Otherwise, set the maximum number of likelihood evaluations to a value so that the run stops before the runtime limit is hit.

timothygebhard commented 6 months ago

The HDF5 file should be updated and synced on every nested sampling iteration. If you are very worried, maybe copy it away regularly during the run.

I have tried this today, but as expected, I ended up with corrupted checkpoint files.
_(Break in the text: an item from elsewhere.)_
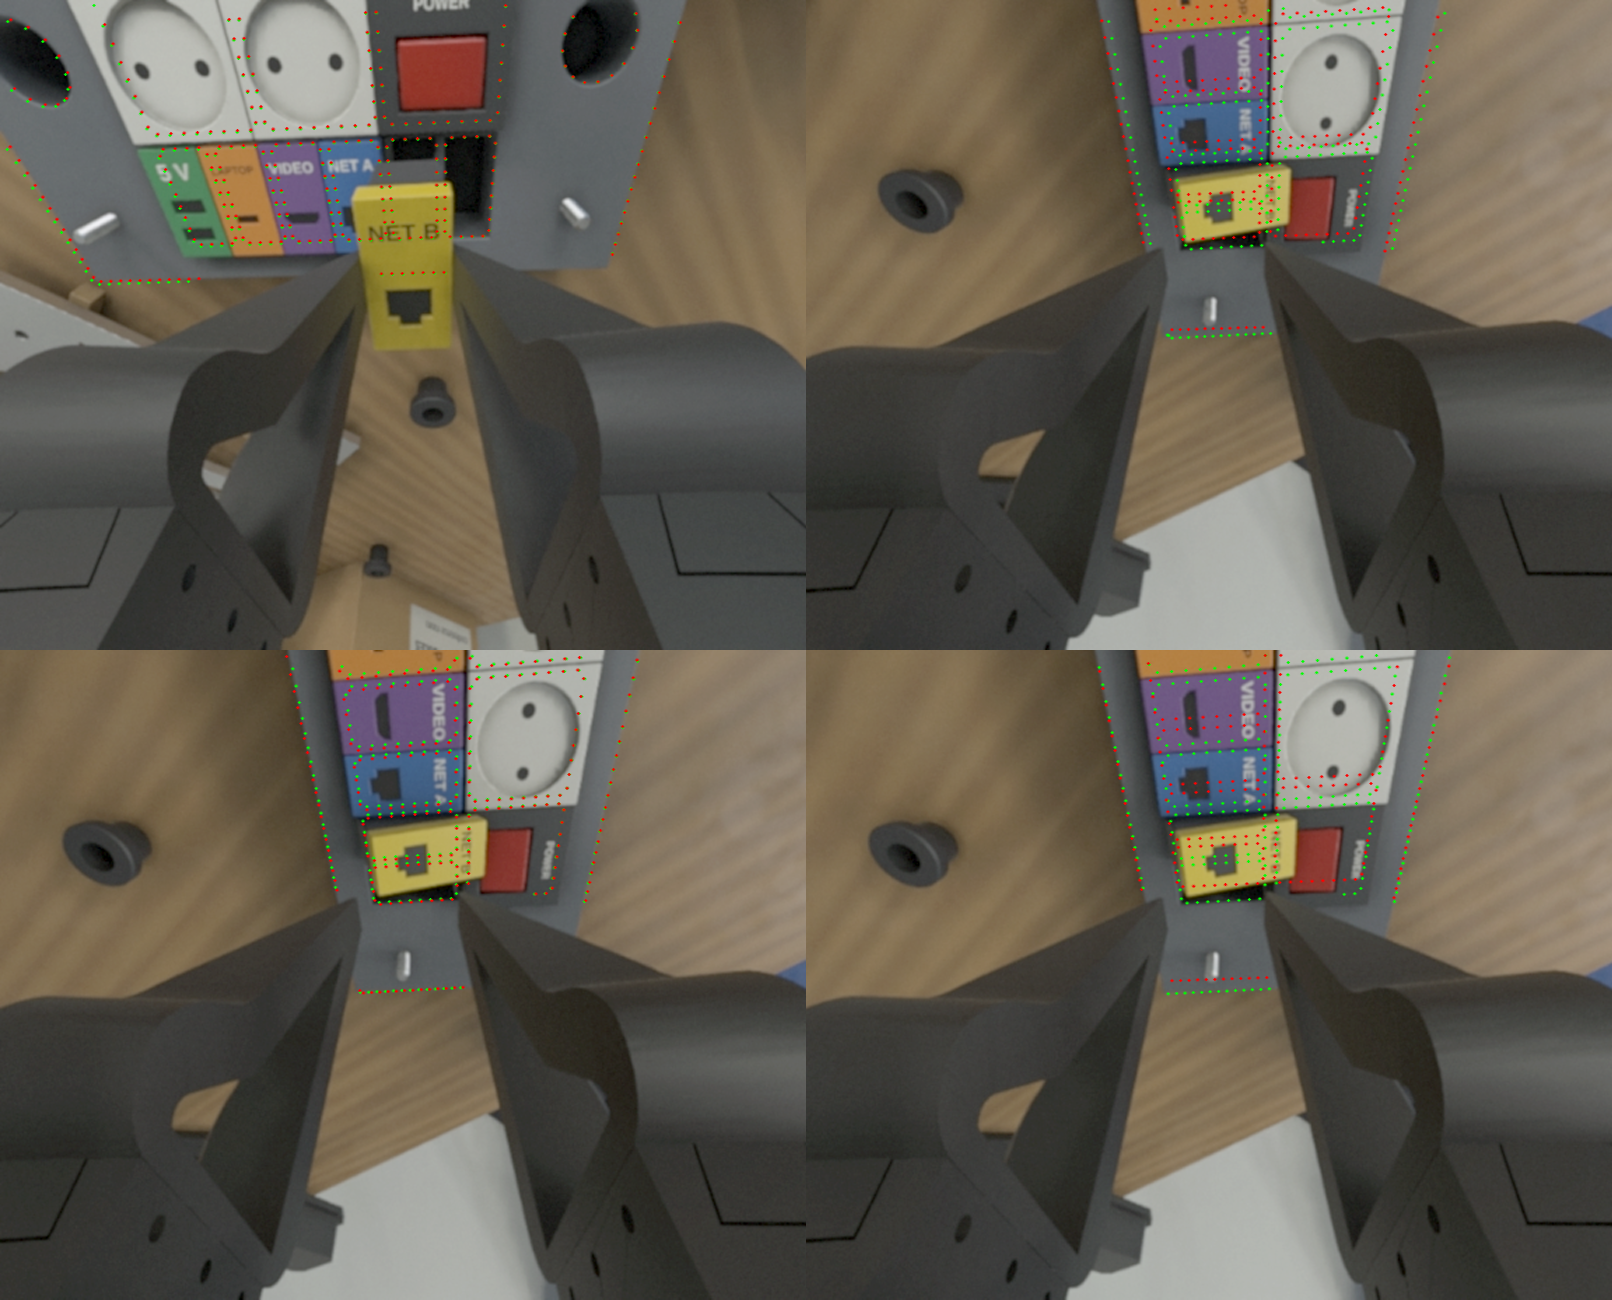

FWIW, the SIGALRM approach does not really seem to work when running with MPI anyway (I had to resort to sandboxing the run() command into its own Process which I could .join() with a timeout — just in case somebody else wants to try and go down that road).

Otherwise, set the maximum number of likelihood evaluations to a value so that the run stops before the runtime limit is hit.

Thinking in this direction, I arrived at the following approach for now:

def run_sampler_with_timelimit(
    sampler: ultranest.ReactiveNestedSampler,
    max_runtime: int,
) -> bool:

    start_time = time.time()

    # Define a magic number of likelihood evaluations to run
    # between checking the runtime constraint
    MAGIC_NUMBER = 10_000

    while True:

        # Run for a given number of likelihood evaluations
        n_call_before = copy(sampler.ncall)
        sampler.run(
            max_ncalls=n_call_before + MAGIC_NUMBER,
            # ...
        )

        # Check if we have converged
        if sampler.ncall == n_call_before:
            print("Sampling complete!")
            return True

        # Check if the timeout is reached
        if time.time() - start_time > max_runtime:
            print("Timeout reached, stopping sampler!")
            return False

Does that make any sense to you?

It succeeds in limiting the runtime even when running with MPI (although choosing the magic number does not feel very elegant, and there is quite some variance in the actual runtimes of different iterations), but looking at the logs it produces I am not 100% sure yet that this really works as intended.

JohannesBuchner commented 6 months ago

Yes, something like that.

For the previous suggestion, I was more thinking along the lines of for i in $(seq 100000); do cp points.h5 points_${i}.h5; sleep 1m; done

JohannesBuchner commented 6 months ago

I am closing this for now. Please reopen if it is an issue.

timothygebhard commented 6 months ago

Apologies for the late feedback — I've been running the code I posted above for the past week, and so far, it looks like it gets the job done 🙂 Thanks for the help!